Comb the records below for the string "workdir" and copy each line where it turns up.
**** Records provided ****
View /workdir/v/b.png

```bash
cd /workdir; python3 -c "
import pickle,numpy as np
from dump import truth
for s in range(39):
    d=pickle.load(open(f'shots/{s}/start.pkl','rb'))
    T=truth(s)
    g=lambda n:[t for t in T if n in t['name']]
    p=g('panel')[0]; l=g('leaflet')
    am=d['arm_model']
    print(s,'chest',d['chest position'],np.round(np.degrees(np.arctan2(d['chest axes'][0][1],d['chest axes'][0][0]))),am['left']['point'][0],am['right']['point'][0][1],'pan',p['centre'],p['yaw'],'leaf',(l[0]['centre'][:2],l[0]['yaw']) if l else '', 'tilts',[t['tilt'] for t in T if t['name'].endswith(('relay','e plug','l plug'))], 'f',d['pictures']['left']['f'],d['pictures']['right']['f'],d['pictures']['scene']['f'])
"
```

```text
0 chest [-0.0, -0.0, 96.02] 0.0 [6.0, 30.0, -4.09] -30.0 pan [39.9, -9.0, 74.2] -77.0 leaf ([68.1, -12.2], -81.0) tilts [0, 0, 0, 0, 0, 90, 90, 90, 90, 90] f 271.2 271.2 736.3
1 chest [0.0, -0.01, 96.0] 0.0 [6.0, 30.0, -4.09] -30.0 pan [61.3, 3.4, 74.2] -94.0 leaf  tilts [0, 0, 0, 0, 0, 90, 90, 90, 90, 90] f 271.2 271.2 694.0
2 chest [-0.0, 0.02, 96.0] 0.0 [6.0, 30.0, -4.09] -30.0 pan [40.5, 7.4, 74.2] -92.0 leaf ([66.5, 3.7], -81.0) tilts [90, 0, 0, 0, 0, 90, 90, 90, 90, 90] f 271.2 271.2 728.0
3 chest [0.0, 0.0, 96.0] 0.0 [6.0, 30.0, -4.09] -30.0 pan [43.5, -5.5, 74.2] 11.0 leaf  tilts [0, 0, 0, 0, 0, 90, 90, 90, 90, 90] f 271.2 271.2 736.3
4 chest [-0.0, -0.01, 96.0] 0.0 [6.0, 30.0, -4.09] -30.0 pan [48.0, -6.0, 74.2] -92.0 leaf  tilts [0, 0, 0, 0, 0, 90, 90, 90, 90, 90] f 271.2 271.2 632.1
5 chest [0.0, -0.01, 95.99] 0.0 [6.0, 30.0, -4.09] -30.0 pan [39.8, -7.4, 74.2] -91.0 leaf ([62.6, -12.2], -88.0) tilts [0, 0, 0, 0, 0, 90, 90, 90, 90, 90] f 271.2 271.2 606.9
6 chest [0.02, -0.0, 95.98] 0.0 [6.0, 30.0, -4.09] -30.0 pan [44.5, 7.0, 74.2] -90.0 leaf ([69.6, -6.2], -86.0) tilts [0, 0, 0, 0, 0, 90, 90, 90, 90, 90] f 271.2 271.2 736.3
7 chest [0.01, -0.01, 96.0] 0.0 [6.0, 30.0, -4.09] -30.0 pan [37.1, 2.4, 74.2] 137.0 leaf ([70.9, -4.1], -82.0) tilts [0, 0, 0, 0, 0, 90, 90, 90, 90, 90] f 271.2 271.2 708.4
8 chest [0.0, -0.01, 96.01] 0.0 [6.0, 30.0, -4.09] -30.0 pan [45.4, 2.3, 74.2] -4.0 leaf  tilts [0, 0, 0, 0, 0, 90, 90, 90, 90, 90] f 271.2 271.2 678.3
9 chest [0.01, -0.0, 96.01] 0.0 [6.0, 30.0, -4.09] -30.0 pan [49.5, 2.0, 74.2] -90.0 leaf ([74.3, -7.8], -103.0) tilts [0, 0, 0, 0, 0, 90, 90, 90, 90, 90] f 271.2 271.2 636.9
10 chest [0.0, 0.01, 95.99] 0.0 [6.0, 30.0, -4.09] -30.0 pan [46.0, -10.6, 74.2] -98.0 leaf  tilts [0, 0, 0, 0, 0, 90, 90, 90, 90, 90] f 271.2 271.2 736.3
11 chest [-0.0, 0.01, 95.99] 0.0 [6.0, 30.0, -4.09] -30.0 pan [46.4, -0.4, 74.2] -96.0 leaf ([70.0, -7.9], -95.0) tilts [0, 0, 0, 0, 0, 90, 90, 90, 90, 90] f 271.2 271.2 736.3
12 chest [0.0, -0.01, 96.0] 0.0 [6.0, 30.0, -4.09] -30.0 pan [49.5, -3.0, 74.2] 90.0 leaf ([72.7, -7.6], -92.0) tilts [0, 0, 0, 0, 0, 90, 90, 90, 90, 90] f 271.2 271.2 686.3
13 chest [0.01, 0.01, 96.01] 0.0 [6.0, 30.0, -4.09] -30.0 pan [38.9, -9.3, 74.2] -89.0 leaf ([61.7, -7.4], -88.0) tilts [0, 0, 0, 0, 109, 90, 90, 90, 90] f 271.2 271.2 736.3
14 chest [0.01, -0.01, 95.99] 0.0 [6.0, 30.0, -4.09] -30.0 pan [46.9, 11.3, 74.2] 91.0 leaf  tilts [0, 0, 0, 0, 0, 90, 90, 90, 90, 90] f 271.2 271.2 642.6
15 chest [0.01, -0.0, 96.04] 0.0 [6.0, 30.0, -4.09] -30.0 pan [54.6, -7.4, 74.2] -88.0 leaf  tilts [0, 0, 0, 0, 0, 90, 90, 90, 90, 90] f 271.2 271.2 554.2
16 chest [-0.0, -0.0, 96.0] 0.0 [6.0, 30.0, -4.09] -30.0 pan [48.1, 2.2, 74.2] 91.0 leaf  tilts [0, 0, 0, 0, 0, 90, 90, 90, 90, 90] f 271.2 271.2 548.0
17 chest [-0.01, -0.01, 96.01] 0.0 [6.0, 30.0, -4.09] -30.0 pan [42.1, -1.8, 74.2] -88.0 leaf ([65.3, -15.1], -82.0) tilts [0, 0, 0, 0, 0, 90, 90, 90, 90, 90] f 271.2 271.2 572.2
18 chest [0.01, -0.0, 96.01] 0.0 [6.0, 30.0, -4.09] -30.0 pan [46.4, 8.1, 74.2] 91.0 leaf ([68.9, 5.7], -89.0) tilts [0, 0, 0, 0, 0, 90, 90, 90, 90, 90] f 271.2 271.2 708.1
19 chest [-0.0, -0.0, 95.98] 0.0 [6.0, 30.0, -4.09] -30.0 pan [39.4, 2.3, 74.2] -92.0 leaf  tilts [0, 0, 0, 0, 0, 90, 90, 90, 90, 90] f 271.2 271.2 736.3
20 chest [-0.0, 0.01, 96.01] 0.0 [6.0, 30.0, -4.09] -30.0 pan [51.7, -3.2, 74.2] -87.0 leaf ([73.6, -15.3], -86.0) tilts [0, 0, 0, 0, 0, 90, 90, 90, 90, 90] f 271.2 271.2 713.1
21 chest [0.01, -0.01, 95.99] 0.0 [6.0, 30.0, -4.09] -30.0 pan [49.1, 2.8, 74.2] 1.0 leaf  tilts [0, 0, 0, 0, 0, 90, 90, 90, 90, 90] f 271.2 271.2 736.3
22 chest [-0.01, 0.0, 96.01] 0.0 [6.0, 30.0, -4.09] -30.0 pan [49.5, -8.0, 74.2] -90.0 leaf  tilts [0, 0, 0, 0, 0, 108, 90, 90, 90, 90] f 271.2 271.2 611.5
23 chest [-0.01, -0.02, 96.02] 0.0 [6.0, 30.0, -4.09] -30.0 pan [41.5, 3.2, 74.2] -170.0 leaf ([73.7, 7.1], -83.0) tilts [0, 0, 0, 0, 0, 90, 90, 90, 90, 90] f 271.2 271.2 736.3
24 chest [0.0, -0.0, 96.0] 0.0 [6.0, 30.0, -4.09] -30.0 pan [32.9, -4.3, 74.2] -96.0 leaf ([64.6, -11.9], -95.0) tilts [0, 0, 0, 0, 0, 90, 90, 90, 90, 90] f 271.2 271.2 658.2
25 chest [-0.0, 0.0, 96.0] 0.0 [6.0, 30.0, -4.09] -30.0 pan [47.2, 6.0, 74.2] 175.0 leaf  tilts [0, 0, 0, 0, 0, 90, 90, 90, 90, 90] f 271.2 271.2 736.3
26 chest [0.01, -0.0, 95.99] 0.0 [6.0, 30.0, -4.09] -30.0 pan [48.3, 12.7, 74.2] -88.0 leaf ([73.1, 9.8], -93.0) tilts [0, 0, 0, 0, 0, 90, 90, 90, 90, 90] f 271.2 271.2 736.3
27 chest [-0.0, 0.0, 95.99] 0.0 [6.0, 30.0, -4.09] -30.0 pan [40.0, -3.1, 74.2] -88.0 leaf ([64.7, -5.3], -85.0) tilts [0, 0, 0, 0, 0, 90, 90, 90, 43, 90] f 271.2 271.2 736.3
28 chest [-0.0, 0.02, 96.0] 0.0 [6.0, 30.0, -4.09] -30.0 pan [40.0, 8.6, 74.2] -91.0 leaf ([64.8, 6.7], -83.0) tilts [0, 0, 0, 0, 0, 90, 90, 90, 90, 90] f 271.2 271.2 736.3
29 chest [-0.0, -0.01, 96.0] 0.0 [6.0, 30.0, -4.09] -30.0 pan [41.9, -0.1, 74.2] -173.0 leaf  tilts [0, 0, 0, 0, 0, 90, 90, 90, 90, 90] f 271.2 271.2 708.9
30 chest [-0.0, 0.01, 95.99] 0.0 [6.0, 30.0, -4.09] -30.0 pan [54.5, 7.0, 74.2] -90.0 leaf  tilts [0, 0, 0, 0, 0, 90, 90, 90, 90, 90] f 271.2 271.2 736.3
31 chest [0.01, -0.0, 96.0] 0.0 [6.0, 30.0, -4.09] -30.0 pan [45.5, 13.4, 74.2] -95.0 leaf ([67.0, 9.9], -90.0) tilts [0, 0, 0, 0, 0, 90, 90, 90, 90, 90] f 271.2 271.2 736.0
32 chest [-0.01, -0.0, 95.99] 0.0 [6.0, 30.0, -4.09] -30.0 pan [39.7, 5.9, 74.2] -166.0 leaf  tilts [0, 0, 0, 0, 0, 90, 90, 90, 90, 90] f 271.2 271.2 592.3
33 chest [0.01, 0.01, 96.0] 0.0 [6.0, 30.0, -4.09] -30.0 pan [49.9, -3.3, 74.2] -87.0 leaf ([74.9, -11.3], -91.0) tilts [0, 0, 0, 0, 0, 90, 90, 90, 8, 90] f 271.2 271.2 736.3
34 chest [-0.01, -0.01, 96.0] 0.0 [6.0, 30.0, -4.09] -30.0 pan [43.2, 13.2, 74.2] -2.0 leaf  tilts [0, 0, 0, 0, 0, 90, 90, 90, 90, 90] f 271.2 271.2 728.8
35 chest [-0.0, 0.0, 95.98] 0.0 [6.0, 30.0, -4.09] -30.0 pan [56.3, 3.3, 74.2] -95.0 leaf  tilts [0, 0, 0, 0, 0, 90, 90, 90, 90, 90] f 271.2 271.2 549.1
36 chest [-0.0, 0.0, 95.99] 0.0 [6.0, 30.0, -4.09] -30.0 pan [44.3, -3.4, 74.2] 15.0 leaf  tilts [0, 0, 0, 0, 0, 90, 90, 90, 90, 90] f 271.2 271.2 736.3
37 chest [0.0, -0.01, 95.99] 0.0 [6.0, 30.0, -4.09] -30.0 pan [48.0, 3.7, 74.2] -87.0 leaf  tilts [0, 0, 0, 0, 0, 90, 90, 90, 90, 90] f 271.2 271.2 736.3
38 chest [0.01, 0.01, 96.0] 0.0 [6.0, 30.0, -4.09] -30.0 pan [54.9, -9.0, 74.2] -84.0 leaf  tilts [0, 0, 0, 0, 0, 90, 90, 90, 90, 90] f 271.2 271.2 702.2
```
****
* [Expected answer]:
View /workdir/v/b.png
cd /workdir; python3 -c "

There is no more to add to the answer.